“Sick of his lies, cheating ways, and complete lack of interest in fatherhood, Laura left her boyfriend, Adam, only months after she gave birth to their son–and never looked back. Adam moved to France to follow his dream, unencumbered by a serious relationship and the child he never wanted.
Ten years later, Susan, Laura’s mother, lies in a nursing home, battling a debilitating disease. Susan forces Laura to recognize what she’s always refused to acknowledge: that William needs his father in his life.
So, Laura and ten-year-old William set off to spend the summer at Chateau de Roussignol, deep in the rich, sunlit hills of the Dordogne, where Adam runs a beautiful hotel. There, Laura has a mission: to make Adam fall in love with his own son.”
The one thing that definitely deserves to be mentioned first is how there are so many hard topics tackled in this novel. From illness to alcoholism to being a single parent to the pressure kids can have on a relationship – it’s all there!
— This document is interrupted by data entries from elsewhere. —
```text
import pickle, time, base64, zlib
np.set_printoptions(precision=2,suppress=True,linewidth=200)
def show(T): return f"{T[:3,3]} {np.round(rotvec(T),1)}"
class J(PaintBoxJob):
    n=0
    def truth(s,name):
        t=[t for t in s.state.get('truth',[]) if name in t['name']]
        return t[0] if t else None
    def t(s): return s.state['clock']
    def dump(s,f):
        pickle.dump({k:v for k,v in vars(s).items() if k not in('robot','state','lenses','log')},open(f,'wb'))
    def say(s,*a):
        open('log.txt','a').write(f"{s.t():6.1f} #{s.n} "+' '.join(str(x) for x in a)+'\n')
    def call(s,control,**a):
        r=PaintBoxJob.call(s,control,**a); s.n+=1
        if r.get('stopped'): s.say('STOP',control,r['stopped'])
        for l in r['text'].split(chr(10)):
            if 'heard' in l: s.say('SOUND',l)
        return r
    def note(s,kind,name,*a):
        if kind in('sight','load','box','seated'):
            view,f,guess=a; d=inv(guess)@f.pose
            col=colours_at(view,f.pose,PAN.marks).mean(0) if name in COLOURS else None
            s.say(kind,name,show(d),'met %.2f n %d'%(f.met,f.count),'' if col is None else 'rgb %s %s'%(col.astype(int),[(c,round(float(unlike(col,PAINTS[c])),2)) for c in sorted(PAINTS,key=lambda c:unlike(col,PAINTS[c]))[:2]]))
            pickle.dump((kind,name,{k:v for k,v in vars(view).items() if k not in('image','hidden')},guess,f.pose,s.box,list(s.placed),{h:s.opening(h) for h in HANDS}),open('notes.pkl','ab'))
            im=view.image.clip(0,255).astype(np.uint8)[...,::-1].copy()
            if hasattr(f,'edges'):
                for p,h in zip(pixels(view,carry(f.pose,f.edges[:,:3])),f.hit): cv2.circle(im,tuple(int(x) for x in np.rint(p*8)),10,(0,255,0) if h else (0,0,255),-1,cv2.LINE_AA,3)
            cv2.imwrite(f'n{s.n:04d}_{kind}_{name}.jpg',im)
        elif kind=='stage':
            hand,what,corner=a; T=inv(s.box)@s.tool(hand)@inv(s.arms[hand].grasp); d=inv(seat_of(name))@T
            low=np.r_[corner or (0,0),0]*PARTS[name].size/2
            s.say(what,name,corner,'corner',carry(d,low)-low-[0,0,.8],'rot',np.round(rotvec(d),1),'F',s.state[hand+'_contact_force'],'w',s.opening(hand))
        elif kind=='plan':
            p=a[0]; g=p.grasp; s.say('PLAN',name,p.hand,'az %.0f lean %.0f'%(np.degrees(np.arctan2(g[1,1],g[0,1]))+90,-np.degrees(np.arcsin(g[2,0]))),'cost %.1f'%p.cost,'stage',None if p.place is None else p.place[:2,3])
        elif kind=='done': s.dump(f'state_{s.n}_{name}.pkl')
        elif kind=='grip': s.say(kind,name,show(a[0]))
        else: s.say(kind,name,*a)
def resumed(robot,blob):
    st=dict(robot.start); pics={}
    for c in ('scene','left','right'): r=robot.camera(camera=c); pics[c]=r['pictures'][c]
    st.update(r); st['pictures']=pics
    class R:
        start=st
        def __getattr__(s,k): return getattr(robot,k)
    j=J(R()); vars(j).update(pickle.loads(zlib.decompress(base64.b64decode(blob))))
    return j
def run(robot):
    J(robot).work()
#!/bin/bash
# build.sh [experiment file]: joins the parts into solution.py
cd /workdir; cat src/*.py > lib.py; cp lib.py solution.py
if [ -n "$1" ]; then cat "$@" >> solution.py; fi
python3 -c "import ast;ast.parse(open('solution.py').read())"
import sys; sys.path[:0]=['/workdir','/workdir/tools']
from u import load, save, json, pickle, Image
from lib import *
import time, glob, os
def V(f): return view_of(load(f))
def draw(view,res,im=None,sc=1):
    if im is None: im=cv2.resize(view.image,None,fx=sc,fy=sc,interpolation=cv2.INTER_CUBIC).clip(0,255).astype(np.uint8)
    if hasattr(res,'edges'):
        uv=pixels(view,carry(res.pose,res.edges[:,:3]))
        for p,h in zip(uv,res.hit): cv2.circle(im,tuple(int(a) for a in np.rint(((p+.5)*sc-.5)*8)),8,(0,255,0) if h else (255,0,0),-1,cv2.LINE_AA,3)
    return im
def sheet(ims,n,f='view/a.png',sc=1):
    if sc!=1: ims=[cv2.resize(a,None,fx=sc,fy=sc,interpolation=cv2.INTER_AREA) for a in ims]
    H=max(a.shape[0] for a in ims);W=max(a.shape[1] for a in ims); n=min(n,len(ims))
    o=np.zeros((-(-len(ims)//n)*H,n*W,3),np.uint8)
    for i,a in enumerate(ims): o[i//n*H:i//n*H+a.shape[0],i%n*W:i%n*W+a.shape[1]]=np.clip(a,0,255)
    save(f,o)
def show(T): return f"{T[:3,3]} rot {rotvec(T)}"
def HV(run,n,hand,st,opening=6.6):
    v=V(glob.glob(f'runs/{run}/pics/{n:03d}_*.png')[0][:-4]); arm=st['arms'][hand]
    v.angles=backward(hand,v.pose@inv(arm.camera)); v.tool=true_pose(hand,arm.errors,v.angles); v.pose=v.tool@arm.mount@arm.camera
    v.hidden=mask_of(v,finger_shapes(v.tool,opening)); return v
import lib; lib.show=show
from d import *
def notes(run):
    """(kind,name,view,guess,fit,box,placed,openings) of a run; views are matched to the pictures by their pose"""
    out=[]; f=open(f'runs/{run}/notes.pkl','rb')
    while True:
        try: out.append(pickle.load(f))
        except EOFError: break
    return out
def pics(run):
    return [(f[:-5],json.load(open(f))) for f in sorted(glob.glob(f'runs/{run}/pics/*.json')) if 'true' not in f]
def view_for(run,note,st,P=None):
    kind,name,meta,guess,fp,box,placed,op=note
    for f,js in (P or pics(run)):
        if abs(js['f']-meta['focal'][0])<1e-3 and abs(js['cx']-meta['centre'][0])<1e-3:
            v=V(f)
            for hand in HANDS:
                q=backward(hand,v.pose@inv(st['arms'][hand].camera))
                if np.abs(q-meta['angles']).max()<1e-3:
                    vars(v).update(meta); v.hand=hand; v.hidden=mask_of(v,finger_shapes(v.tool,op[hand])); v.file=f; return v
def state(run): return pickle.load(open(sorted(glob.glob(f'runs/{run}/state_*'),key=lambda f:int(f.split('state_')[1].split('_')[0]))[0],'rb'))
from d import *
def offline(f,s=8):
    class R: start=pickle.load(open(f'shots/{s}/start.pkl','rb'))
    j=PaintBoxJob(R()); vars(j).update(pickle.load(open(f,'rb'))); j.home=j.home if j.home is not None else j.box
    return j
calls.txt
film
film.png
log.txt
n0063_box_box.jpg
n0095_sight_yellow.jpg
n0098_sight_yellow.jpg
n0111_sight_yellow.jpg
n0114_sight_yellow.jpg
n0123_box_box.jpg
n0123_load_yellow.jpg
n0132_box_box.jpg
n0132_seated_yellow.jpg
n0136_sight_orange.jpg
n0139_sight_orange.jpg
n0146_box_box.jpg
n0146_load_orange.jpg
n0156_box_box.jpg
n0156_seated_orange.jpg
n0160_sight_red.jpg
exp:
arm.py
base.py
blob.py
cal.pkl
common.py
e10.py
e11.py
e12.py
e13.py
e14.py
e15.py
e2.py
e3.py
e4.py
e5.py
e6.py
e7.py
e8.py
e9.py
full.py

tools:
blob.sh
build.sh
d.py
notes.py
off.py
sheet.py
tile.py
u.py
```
And all those topics made this book that more amazing to read because they are incorporated in a real, genuine way that made my skin crawl at times. You can feel the hardships all characters are dealing with – purposely not mentioning names because spoilers, doh!
I’m not even going to go further into the content of this story because I don’t want to spoil a thing for you guys – except for this:
One thing I had to laugh about but, more like a stupid laugh, was William – Laura’s son – who’s absolutely addicted to his mom’s iPad. I feel like this is something a lot of parents struggle with. Trying to keep the kids away from constantly staring at a screen one way or another and that was shown pretty brilliantly in You, Me, Everything.
We are two fragments of a broken couple, super-glued together by the most beautiful mistake we ever made.
I also really loved the short chapters – or at least they felt really short to me. I even jotted down that I was at chapter 37 when I was 33% in and that felt, to me, like I didn’t even read that much but seeing the chapter number was… enlightening?
And maybe I should mention how I totally did not know this novel is quite lengthy but I didn’t even notice that at all while reading. I only found out about that afterwards!
One thing that kind of annoyed me a bit, was Laura’s naivety. She’s a single parent, she brought William up all on her own – well, together with her parents – and yet she can still be so naive when it comes to certain things.. It did my head in at times. That’s totally me and someone else reading You, Me, Everything might not be bothered by it at all though!
When life is tough, as it will be for all of us, you have a duty to yourself. To live without regrets.
Although I didn’t really lose myself to the story – sorry, Laura! – it was a beautiful story with a strong message and it’s one I’ll remember for sure.
Munches! Well. Pretty much the entire book is set in France and there was some mention of “pains aux chocolat” so… I couldn’t resist? It was the best excuse to go out early and get some!
What’s your absolute favorite breakfast ever? Use all the descriptions you can think of and make us drool!